Then again, it is entirely possible that the episode’s prominent placement as the season three opener is attributable to a level of nudity, sex and sexual situations unusual even for a show that seemed to exist, on some level, to test the boundaries of what pay cable could and would show in terms of boobs, blood and filthy language. 

At the very bottom of the hierarchy of pay cable nudity resides the sensual sacrifices of anonymous extras and body doubles who nobly display their unclothed bodies for the erotic delight of a public that would never know their name, only what they look like naked. At the very top is celebrity skin, and at the very tippy top of the tippy top is celebrity skin from members of distinguished literary families. 

So the season premiere status of “Loved to Death” could very well be attributable to Mariel Hemingway’s willingness to do nudity and any number of comically “scorching” sex scenes in a Marilyn Monroe blonde wig and revealing lingerie. 

As a season opener, this is a distinct disappointment that hits all the expected notes perfunctorily but it you want to see the grand-daughter of the man who wrote A Farewell to Arms in her skivvies then “Loved to Death” is a much more satisfying experience. 

The doomed dreamer who learns to be careful about what he wishes for is a stale sentient loaf of white bread from Indiana named Edward (Andrew McCarthy) who leaves his job blocking hats in Indiana with five thousand dollars to his name and moves to Hollywood to make it as a screenwriter. 

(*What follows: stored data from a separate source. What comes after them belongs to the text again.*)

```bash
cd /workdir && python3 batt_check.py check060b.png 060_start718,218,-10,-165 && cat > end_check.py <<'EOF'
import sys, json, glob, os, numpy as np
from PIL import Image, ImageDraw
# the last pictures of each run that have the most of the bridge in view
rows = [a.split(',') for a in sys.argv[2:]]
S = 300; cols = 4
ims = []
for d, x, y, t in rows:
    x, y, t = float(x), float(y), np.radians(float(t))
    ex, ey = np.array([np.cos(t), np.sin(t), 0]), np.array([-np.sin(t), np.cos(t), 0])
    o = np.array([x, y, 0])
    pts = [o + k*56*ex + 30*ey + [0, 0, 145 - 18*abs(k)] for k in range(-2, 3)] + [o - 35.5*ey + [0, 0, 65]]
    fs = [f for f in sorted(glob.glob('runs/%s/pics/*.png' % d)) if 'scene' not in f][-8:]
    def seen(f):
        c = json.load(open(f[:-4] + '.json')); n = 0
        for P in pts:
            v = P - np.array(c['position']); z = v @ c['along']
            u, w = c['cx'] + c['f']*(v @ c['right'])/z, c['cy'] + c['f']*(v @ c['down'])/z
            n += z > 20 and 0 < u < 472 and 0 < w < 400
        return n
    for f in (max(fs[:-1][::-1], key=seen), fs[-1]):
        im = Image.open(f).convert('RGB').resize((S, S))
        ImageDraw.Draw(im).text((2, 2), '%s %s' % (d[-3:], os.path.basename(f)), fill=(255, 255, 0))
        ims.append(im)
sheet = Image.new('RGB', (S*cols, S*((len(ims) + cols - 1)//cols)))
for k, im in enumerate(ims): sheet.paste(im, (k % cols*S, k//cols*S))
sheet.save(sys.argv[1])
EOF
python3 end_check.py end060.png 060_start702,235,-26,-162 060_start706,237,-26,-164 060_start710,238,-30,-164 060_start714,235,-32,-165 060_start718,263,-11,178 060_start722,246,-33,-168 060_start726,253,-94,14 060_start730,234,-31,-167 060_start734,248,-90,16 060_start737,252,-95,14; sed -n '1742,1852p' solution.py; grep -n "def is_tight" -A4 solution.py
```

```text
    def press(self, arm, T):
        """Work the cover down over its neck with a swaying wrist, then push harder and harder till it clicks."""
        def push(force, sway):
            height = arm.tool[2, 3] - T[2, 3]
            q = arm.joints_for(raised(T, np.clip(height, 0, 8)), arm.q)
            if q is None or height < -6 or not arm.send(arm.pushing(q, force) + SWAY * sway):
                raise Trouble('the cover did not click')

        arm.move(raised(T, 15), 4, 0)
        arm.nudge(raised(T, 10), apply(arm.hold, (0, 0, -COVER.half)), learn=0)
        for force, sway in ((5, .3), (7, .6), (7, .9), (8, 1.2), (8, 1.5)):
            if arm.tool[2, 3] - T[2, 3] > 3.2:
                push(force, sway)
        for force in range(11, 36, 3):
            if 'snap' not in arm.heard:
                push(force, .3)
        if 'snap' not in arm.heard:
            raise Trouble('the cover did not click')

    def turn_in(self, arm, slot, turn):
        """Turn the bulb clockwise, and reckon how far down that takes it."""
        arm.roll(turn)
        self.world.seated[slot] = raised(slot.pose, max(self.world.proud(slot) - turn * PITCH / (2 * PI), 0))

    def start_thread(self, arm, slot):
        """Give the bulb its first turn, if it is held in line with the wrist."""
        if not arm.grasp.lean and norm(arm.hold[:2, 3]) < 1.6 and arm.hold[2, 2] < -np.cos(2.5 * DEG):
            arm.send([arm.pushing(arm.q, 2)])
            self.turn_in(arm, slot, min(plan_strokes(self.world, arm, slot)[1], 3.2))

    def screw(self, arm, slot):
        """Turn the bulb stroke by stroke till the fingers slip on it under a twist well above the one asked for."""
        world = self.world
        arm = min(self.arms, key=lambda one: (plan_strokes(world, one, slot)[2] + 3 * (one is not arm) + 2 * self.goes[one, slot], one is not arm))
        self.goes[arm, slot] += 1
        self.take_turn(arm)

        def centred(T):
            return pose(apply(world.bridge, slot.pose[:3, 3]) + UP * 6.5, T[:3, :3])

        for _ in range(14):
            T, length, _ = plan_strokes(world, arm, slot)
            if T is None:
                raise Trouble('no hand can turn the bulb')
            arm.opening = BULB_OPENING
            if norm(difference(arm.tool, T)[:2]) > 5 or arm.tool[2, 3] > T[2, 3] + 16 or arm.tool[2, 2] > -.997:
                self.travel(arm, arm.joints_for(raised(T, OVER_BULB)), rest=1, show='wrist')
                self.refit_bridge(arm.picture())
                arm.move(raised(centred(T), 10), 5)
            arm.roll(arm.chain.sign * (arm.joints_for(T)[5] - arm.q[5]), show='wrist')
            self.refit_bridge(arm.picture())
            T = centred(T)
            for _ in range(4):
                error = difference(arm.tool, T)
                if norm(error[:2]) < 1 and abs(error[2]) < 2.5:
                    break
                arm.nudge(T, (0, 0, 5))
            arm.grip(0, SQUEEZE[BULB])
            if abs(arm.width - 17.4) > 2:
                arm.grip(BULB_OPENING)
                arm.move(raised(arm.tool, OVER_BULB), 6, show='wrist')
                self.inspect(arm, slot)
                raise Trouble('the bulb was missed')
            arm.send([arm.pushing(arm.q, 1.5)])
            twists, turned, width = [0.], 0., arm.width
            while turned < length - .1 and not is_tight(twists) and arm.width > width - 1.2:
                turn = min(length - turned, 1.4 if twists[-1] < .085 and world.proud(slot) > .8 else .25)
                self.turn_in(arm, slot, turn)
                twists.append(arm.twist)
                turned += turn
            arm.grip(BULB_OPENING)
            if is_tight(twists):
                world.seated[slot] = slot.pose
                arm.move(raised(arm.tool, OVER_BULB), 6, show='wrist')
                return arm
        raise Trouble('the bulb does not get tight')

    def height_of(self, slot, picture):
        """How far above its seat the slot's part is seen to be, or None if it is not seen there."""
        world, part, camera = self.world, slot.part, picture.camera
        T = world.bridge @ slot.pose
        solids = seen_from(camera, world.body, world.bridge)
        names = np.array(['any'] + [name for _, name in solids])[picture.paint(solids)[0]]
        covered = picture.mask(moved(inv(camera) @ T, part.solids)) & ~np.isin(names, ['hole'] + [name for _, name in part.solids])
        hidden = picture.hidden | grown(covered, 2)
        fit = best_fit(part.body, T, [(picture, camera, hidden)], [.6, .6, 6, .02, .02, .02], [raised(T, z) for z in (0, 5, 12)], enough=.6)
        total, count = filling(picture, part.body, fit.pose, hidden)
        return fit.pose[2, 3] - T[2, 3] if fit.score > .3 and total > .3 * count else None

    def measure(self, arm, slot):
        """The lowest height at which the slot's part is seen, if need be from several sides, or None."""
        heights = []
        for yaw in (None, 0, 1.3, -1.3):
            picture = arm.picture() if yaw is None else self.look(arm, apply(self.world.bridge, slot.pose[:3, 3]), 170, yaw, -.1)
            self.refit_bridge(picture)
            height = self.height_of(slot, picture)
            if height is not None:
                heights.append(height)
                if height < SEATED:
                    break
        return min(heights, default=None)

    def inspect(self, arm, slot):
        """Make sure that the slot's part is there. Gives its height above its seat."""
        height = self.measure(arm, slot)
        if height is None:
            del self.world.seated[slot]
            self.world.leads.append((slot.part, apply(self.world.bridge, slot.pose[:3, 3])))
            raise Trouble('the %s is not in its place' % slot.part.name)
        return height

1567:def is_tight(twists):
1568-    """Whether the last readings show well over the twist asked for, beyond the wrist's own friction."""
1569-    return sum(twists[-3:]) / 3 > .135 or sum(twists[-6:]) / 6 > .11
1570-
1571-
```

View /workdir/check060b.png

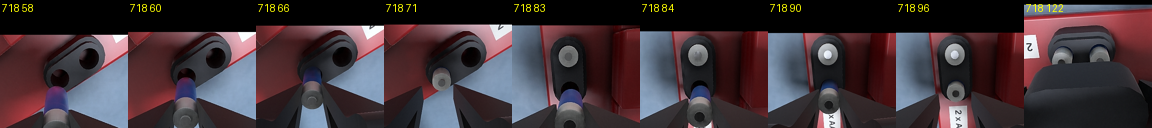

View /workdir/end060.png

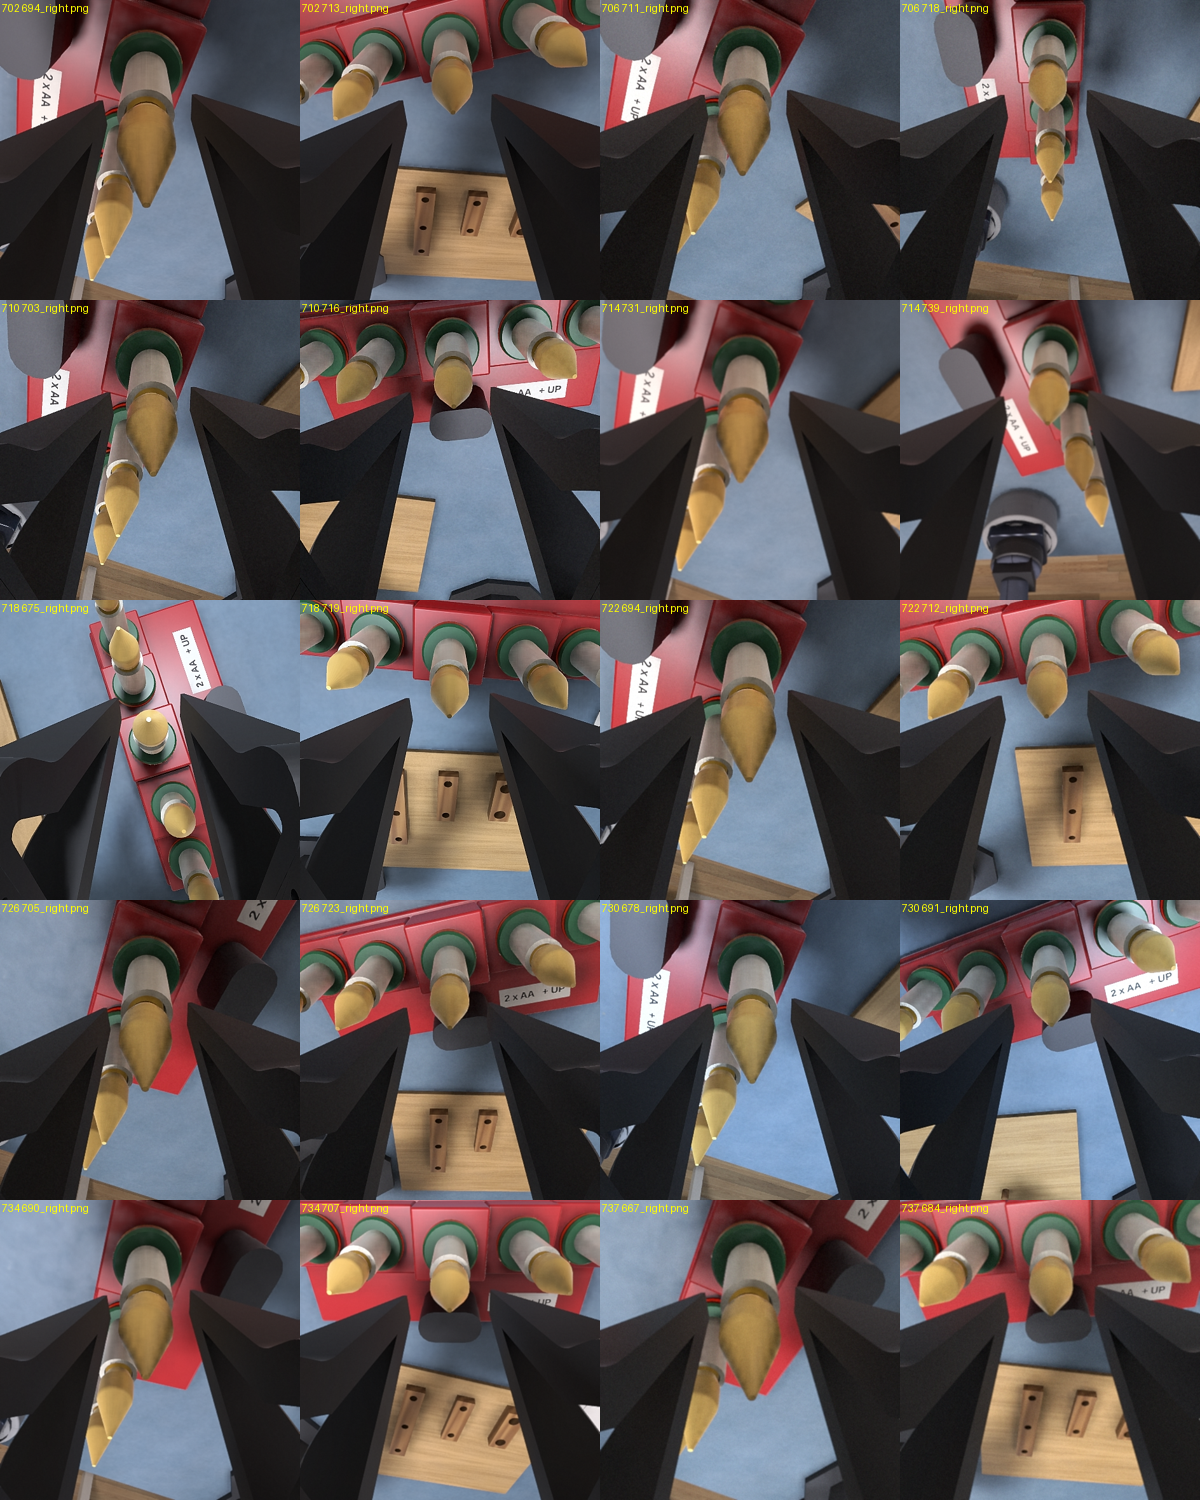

This would represent an unconscionably vast leap of faith for someone with connections in the industry and a bunch of screenplays to his name. We learn that Edward has moved to Hollywood while writing his VERY FIRST SCREENPLAY. Forget Edward’s misogyny, narcissism, murder and selfishness: this piece of shit deserves to suffer just for having the unbridled arrogance to assume that he would become a successful screenwriter in his very first attempt.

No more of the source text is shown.